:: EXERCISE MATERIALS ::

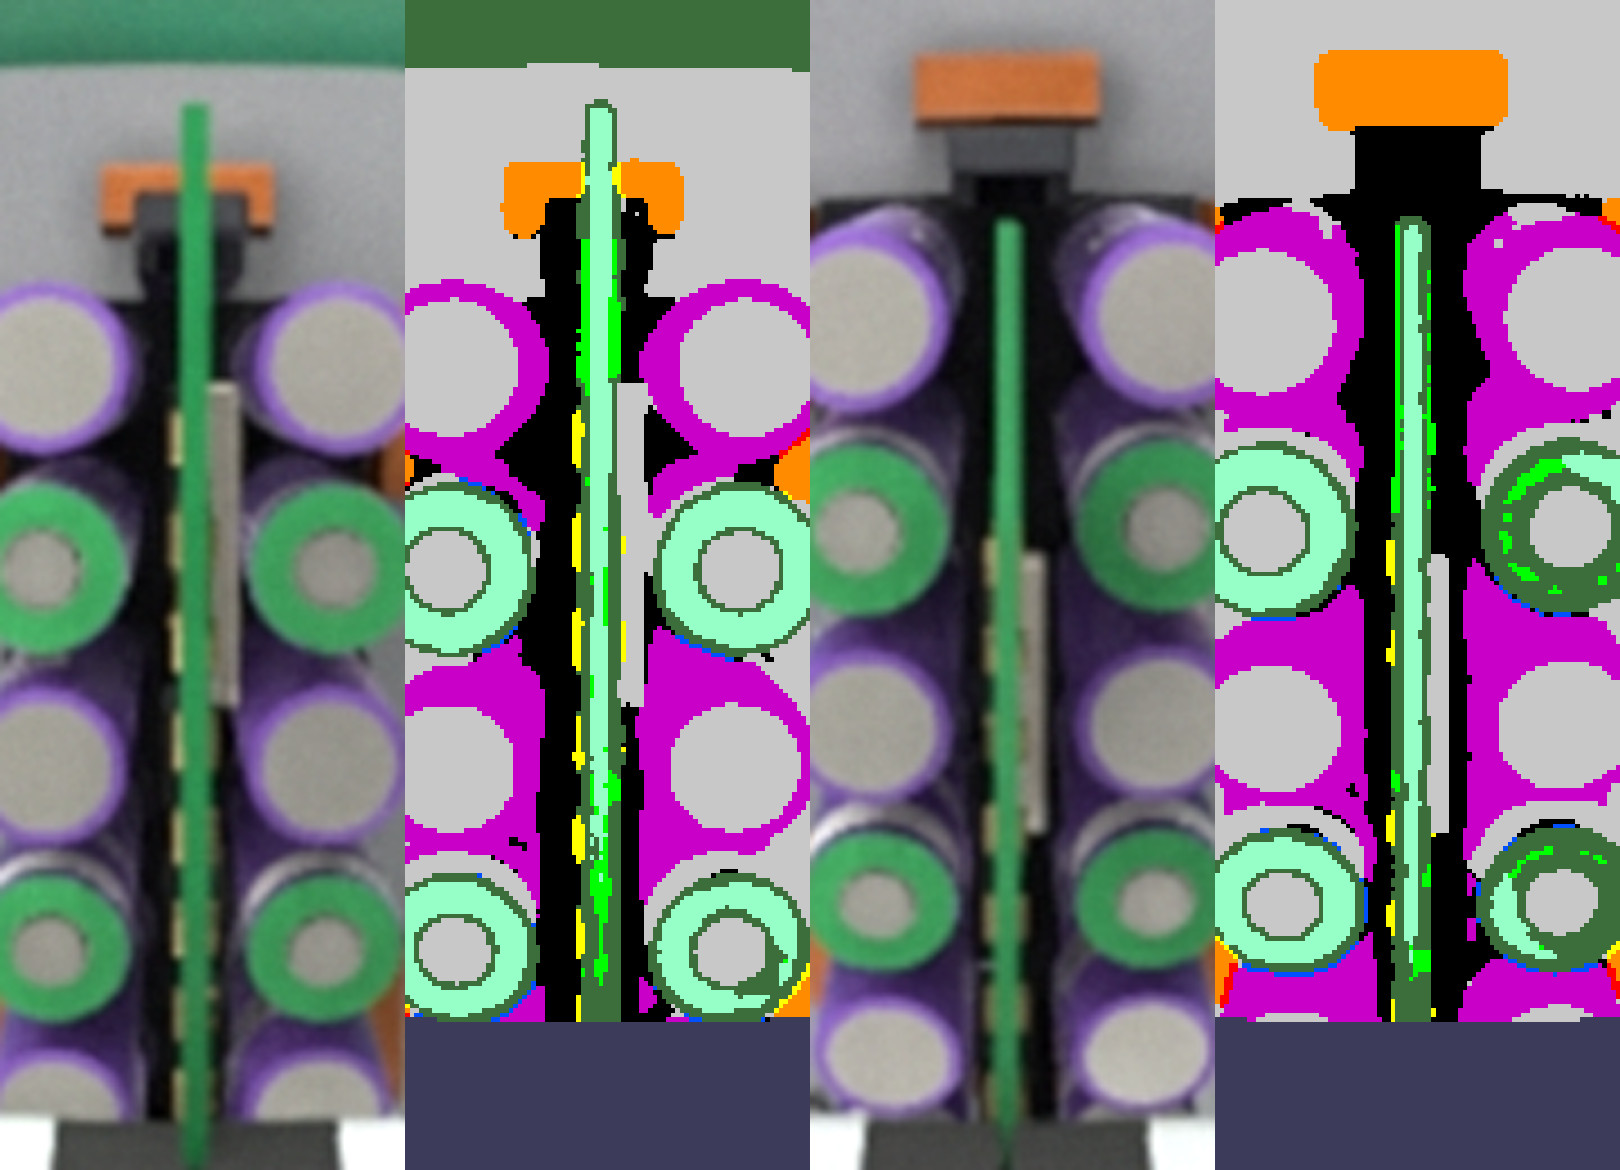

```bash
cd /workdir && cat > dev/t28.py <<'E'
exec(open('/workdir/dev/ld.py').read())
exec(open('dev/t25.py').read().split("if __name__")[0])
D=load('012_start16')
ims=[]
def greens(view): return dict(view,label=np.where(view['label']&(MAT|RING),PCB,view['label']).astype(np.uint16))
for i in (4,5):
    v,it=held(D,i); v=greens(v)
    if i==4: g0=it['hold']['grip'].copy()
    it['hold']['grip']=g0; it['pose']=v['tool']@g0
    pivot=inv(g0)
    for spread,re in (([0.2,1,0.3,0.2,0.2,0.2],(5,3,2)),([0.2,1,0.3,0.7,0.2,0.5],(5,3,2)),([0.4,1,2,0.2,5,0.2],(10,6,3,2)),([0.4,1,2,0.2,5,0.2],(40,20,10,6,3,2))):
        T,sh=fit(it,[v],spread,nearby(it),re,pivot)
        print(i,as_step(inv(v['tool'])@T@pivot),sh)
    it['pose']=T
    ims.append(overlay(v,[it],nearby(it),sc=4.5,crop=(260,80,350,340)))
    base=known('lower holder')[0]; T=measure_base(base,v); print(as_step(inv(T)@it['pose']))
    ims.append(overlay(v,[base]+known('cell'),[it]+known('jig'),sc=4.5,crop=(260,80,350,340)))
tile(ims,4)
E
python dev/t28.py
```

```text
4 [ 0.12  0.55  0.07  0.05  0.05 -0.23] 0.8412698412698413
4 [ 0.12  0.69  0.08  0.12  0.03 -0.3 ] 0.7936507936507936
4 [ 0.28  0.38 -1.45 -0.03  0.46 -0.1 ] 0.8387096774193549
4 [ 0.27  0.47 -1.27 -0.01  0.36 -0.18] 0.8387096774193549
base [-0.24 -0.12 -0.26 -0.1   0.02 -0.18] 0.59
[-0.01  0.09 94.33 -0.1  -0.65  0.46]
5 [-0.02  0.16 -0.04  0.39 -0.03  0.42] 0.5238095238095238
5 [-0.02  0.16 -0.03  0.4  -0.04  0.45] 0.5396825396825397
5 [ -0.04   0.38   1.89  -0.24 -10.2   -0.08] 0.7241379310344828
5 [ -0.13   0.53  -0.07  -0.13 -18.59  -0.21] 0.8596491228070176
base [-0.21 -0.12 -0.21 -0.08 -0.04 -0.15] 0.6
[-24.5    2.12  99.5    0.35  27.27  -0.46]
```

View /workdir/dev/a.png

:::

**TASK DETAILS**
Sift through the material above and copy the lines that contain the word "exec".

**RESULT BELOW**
exec(open('/workdir/dev/ld.py').read())
exec(open('dev/t25.py').read().split("if __name__")[0])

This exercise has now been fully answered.